Before we get there, let’s set the stage. The AG’s complaint contends that Barclays has misled institutional investors, customers of its dark pool, in the process easing the predatory behavior of high-frequency traders there. In short, the AG – Eric T. Schneiderman, believes that Barclays tempted naive fresh meat to swim into the pool, knowing it already had hungry sharks prowling about in there.
Excessive Honesty
The complaint also alleges that a Barclays employee was terminated for being overly honest with the prospective suckers. The senior leadership of the Equities Electronic Trading division told this man not to disclose the results of a particular trading analysis, because the results reflected poorly on the fairness of the pool. The individual nonetheless shared with the Institutional Investor the analysis in question, and was promptly (the next day) fired.

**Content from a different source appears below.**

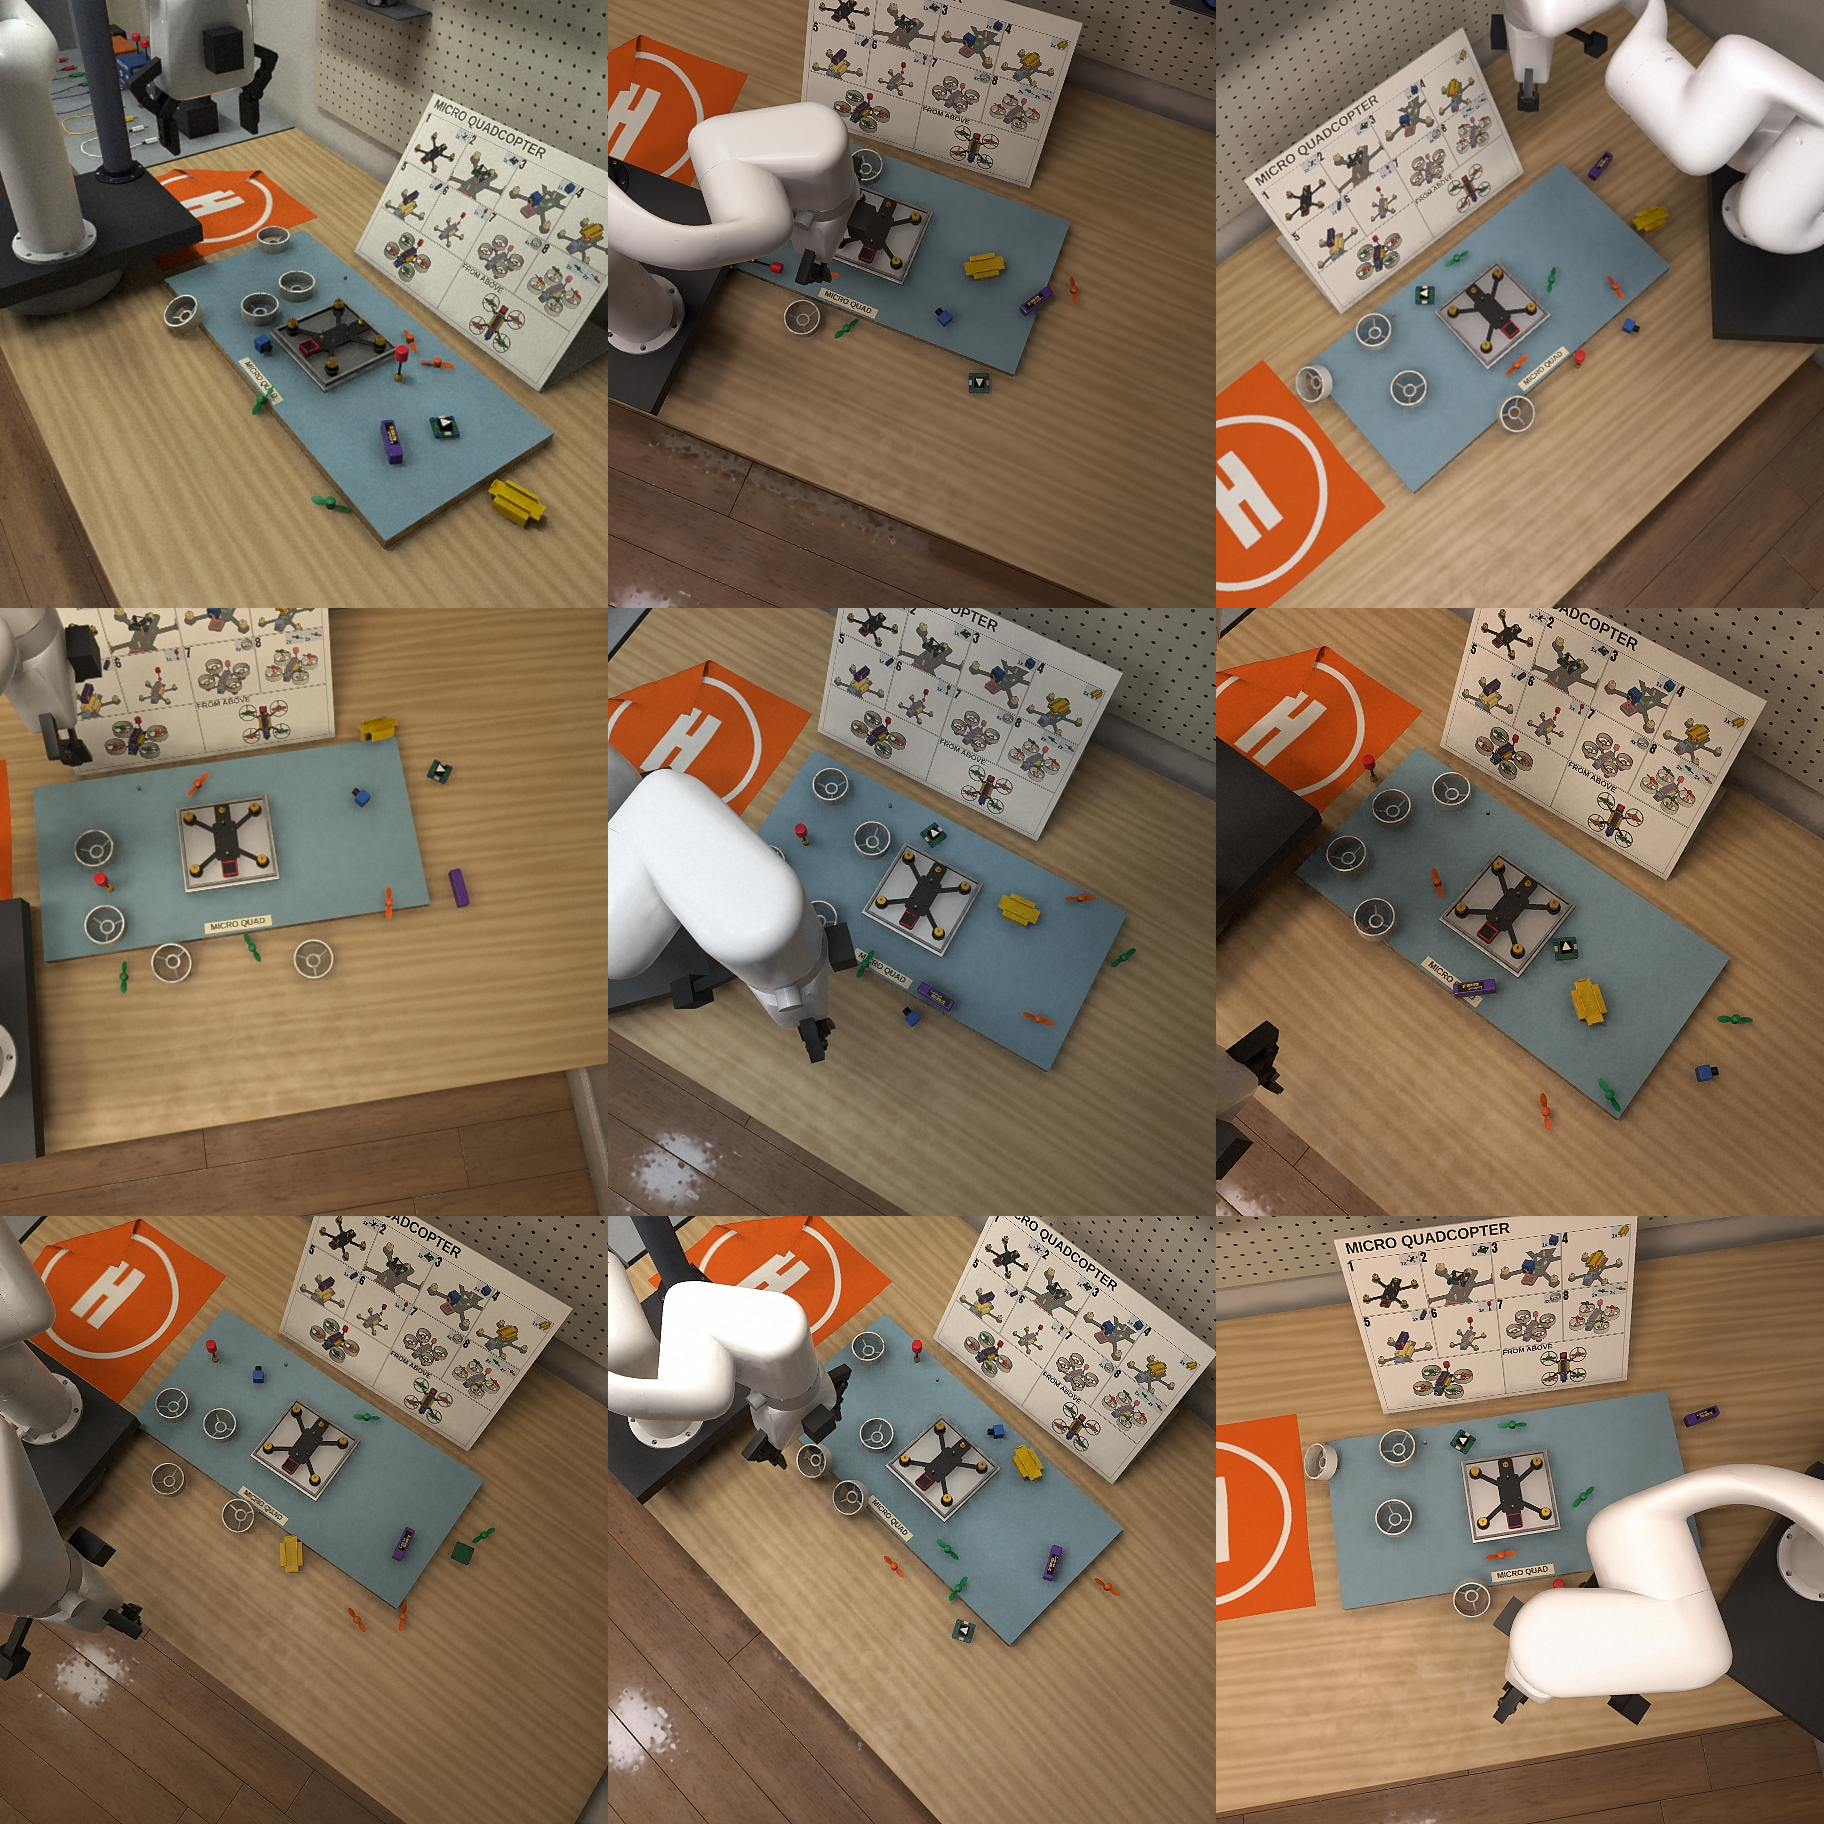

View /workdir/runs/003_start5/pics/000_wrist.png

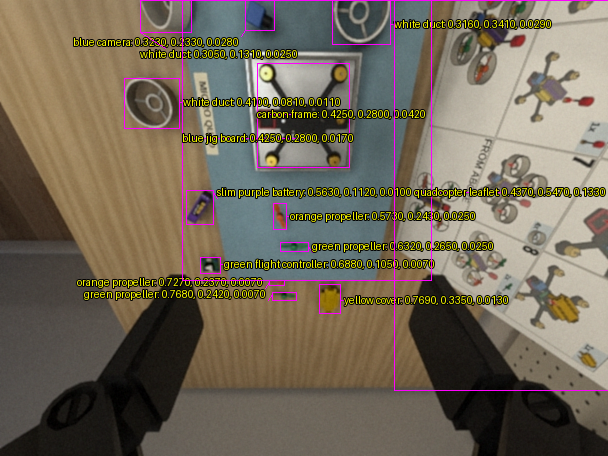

Another employee was then pressured to “change crucial figures in the PowerPoint presentation.” Specifically, the original presentation would have shown that about 75% of all orders routed by Barclays to dark venues were internalized, that is, routed to Barclays’ own dark pool. The AG calls this number “extraordinarily high.” The implication here is that the first employee was fired for refusing to change the number [to 35%,] and the second more compliant employee did change the higher number to the lower.
In early August 2014, Barclays moved to dismiss the complaint, contending that the Martin Act only gives New York the authority to enforce fraud in the purchase or sale of securities, that it does not give any authority for enforcement in the operation or marketing of a trading platform or Alternative Trading System such as that at issue here.
Scope of the Martin Act
The NYAG filed a memo in opposition to that motion, relying upon language in the Martin Act that prohibits fraud designed to “induce or promote” the purchase of sale of securities, and arguing that this is very broad language. The maintenance of an ATS is presumably intended to induce parties to use it, and in some sense presumably promotes the sort of securities exchange for which it is to be used. Barclays supposedly engaged in fraudulent promotion when it “touted the safe and transparent services it offered as both a broker and operator of a trading venue.”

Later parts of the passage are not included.